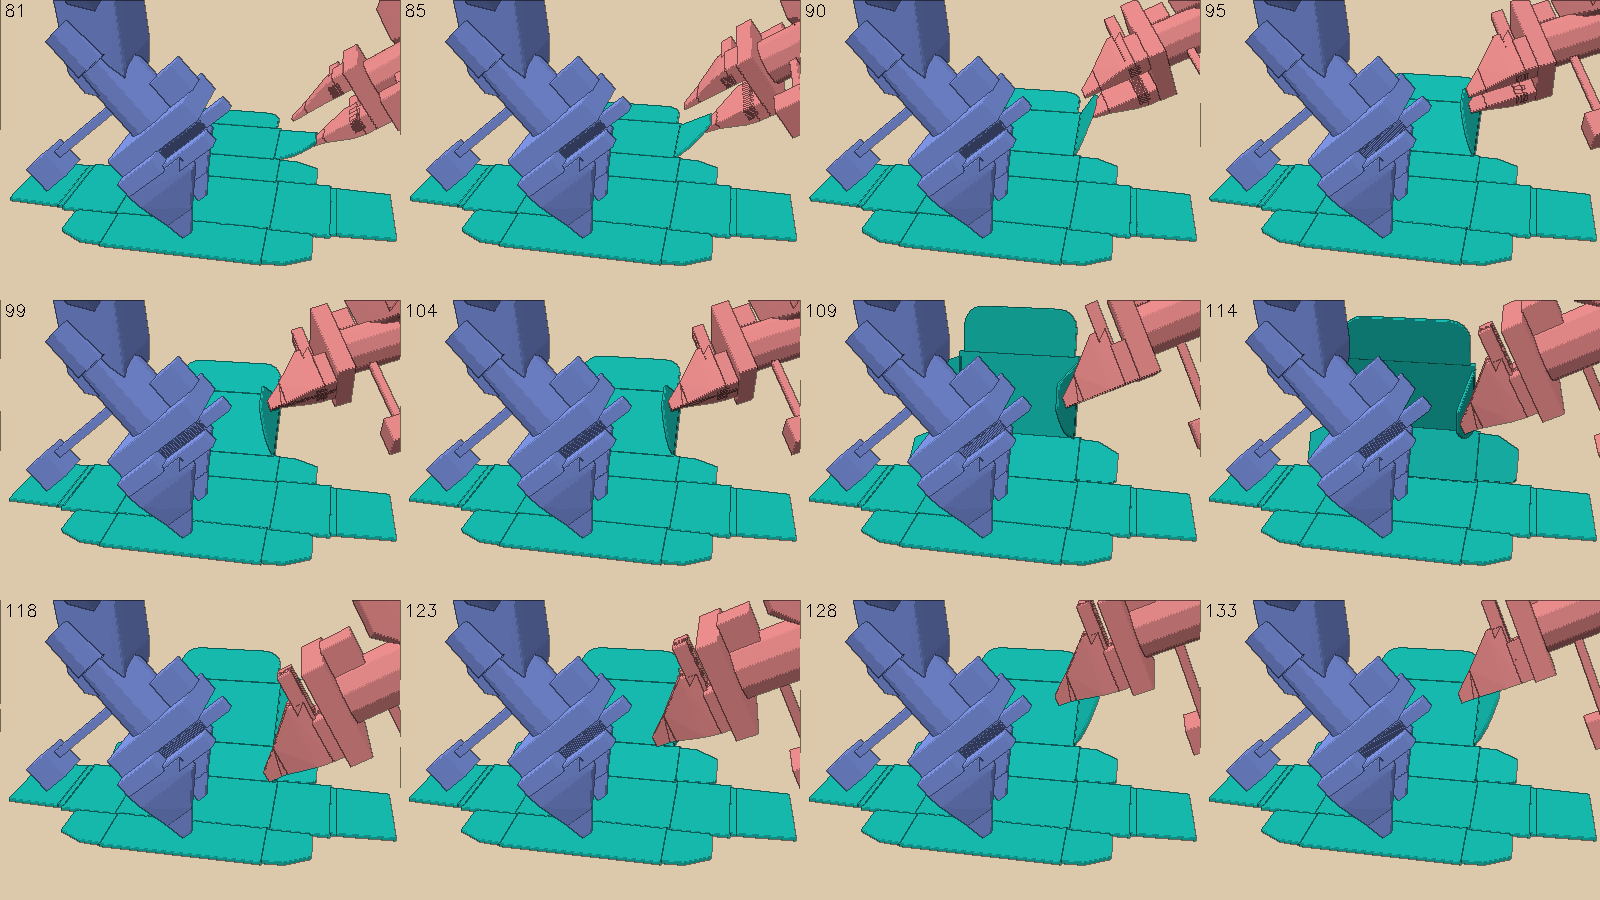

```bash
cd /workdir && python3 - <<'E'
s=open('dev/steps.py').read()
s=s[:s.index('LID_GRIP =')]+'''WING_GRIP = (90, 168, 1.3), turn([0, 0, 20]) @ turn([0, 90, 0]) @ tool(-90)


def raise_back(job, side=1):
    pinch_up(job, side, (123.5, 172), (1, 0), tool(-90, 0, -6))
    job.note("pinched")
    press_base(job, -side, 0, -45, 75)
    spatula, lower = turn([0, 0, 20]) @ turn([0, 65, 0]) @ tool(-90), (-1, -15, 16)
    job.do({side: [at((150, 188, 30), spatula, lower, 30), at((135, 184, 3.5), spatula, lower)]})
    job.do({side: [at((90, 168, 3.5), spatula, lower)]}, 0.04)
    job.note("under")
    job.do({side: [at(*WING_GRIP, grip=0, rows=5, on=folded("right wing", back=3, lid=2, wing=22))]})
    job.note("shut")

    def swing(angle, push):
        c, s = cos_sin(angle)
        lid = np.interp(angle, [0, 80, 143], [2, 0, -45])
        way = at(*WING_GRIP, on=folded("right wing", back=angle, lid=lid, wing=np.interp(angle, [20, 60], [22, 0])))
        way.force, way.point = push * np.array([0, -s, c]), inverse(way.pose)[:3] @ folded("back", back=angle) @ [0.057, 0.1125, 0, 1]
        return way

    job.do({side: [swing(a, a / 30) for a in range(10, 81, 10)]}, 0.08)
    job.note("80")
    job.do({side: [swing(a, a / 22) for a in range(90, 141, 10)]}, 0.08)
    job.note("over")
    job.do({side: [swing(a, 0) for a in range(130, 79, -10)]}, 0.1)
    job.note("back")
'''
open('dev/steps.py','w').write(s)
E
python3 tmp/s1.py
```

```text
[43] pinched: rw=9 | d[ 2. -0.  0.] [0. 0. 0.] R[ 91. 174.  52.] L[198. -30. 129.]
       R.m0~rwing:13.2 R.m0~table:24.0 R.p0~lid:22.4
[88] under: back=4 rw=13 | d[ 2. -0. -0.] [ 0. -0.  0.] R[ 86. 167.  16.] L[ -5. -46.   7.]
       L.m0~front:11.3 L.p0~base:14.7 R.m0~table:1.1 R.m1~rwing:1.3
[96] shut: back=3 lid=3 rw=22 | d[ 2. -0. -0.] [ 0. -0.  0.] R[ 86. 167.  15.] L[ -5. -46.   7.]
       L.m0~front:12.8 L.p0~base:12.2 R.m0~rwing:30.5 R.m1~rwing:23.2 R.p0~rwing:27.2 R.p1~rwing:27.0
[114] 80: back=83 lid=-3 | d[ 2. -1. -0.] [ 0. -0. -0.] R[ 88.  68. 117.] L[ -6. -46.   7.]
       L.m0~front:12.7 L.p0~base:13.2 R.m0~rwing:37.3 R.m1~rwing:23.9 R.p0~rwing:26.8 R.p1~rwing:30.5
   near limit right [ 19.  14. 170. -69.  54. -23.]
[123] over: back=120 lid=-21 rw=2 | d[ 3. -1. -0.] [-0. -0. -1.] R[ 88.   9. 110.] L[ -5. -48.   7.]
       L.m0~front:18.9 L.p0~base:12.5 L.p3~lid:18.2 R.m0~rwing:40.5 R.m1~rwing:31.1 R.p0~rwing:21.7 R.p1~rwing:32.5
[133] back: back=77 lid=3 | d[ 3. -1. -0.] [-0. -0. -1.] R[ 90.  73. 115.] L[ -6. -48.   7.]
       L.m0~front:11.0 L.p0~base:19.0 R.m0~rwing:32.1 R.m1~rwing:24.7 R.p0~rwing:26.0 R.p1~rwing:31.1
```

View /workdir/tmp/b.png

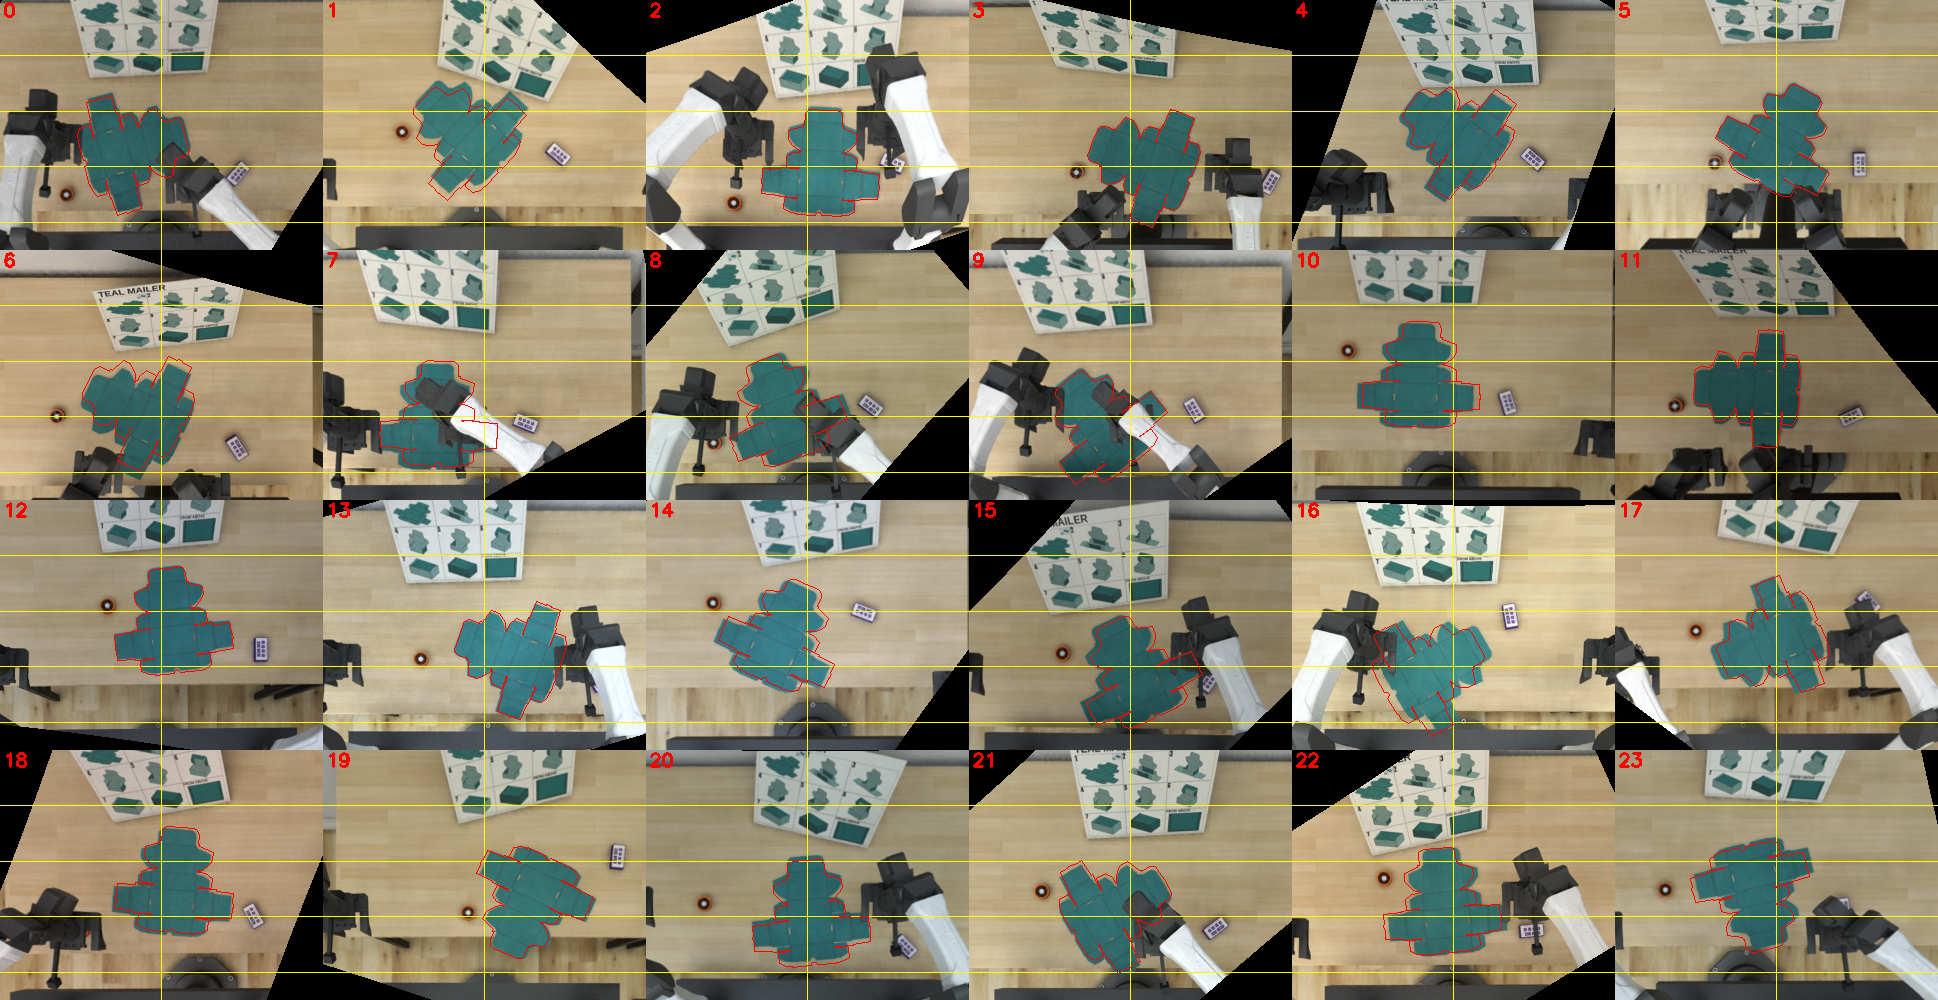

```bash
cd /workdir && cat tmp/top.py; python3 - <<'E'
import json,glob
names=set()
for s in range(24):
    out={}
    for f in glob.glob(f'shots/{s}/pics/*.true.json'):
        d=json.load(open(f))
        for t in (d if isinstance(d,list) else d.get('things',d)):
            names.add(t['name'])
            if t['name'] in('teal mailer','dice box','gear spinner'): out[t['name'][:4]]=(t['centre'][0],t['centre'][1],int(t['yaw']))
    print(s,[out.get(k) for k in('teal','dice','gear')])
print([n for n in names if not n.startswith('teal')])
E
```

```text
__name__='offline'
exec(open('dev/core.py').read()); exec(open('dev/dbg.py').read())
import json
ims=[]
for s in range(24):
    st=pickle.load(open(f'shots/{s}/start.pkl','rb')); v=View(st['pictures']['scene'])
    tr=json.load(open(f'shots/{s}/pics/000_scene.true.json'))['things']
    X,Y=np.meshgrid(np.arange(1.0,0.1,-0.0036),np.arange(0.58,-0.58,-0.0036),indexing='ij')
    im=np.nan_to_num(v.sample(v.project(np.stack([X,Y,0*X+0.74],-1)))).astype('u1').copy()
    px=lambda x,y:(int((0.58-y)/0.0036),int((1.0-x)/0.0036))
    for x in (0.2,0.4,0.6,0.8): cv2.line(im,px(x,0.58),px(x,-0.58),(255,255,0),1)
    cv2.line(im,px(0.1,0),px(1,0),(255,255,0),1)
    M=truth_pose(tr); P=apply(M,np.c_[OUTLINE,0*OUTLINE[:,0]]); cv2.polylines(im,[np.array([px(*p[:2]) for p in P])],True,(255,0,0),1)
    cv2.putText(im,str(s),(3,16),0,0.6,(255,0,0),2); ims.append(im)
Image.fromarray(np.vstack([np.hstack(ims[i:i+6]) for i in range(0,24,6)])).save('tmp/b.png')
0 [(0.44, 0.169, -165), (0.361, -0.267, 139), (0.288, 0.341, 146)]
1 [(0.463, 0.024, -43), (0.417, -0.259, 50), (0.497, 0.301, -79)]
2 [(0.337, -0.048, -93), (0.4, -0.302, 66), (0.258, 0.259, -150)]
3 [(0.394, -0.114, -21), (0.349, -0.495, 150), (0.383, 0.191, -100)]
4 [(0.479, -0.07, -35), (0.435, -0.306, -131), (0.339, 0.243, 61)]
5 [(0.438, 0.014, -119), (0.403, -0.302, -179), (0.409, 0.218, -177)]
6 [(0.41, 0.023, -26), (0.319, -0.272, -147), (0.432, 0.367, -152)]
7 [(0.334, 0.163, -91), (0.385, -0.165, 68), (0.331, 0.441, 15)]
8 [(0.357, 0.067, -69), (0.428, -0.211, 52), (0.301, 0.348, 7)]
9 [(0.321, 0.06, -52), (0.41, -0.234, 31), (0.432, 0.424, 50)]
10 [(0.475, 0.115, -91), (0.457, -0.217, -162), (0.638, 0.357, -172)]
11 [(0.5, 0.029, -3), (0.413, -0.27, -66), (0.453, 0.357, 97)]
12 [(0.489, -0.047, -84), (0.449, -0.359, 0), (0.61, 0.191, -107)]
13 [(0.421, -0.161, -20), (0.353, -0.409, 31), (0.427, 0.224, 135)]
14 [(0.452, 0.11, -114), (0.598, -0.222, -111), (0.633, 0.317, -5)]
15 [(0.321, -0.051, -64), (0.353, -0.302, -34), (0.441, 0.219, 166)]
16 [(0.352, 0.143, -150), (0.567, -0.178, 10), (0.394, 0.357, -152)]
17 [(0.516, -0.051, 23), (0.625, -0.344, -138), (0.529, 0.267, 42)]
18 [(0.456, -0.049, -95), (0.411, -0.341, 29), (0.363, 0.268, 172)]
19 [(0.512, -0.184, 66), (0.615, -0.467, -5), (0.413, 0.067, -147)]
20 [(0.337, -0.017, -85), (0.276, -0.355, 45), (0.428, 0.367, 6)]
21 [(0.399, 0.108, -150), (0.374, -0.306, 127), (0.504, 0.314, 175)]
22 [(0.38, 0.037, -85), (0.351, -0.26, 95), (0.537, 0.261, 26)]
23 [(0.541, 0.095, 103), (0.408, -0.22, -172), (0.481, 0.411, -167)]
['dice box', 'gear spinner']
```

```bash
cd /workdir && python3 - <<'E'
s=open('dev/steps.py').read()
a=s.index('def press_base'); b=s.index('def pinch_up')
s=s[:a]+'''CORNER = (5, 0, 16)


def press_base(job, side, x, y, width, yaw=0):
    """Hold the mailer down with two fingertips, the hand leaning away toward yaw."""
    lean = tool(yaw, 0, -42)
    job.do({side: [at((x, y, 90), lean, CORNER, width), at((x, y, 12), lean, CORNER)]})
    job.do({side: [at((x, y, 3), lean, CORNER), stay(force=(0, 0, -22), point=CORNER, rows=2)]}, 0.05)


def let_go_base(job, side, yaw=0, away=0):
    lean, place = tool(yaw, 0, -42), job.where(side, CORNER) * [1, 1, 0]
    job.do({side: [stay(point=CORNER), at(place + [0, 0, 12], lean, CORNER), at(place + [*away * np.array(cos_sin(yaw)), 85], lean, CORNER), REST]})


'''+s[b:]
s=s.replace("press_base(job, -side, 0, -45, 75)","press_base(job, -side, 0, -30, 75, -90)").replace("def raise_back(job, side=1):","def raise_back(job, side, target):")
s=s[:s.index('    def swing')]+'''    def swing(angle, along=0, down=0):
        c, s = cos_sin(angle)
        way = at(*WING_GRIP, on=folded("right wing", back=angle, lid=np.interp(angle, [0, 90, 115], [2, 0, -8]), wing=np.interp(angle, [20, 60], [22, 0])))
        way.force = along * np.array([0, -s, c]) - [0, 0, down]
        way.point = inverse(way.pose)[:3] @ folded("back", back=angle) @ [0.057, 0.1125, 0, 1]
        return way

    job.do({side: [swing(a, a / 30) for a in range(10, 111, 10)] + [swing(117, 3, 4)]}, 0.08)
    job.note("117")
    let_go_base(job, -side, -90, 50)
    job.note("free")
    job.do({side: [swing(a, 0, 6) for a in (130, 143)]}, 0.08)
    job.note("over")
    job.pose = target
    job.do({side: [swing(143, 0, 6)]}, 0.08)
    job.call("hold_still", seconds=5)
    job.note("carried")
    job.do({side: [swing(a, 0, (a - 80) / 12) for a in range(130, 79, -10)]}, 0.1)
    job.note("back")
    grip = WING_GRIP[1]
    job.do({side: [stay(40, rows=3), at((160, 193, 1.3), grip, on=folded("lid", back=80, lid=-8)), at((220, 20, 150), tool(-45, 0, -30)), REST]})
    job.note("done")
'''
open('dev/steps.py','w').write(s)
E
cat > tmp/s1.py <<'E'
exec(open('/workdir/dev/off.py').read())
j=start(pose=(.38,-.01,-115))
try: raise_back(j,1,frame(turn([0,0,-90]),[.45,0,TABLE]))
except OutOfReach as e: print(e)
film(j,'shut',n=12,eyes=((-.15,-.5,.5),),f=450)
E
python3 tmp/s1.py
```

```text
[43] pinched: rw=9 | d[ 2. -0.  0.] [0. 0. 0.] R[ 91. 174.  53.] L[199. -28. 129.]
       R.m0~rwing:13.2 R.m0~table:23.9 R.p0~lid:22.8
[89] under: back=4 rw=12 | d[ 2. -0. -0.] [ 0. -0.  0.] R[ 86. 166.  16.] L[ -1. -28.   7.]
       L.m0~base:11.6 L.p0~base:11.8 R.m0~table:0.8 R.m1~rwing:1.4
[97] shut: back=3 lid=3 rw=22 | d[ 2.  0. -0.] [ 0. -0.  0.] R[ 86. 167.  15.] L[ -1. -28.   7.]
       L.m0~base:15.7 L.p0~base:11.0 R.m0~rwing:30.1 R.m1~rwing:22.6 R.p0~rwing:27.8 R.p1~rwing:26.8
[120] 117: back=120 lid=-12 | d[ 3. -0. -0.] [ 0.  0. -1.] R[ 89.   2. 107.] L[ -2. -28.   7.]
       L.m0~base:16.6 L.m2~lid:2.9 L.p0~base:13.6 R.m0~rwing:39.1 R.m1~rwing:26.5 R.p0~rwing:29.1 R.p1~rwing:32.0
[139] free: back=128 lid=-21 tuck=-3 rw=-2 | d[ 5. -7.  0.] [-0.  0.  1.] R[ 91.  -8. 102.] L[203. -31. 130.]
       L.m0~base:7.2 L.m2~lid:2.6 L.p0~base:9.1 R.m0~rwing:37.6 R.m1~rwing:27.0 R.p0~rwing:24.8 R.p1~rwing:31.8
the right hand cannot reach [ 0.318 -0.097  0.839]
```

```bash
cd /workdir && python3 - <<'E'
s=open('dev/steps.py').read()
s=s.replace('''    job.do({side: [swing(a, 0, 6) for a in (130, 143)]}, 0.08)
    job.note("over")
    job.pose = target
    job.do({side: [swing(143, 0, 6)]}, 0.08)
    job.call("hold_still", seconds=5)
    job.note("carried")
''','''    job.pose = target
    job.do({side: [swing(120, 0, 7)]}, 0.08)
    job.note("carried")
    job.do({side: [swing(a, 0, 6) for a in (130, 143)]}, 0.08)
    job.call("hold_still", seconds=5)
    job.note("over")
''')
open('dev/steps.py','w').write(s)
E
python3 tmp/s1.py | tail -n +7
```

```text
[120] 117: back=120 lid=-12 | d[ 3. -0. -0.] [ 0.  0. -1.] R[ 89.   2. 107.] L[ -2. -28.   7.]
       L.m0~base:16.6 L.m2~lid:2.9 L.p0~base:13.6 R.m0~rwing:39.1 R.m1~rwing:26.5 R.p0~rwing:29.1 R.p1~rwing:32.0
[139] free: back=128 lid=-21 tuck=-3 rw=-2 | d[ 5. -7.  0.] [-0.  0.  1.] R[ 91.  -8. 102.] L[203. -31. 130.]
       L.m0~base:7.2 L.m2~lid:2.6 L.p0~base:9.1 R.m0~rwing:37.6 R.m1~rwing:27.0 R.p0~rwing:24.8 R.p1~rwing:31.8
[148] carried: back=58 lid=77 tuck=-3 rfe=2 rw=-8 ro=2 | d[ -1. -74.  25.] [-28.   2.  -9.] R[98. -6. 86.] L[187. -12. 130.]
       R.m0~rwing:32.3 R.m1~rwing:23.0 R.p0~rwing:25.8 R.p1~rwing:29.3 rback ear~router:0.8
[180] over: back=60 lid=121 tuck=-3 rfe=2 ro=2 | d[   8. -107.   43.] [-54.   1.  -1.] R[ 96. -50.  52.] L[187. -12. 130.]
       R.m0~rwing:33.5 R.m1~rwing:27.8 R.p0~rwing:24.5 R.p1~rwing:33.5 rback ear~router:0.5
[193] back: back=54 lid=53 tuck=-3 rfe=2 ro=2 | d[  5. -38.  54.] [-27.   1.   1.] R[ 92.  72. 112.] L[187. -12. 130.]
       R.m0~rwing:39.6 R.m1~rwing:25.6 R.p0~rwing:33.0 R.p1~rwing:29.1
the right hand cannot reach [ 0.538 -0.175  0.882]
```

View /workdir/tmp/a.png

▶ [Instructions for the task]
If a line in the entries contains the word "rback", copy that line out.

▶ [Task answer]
       R.m0~rwing:32.3 R.m1~rwing:23.0 R.p0~rwing:25.8 R.p1~rwing:29.3 rback ear~router:0.8
       R.m0~rwing:33.5 R.m1~rwing:27.8 R.p0~rwing:24.5 R.p1~rwing:33.5 rback ear~router:0.5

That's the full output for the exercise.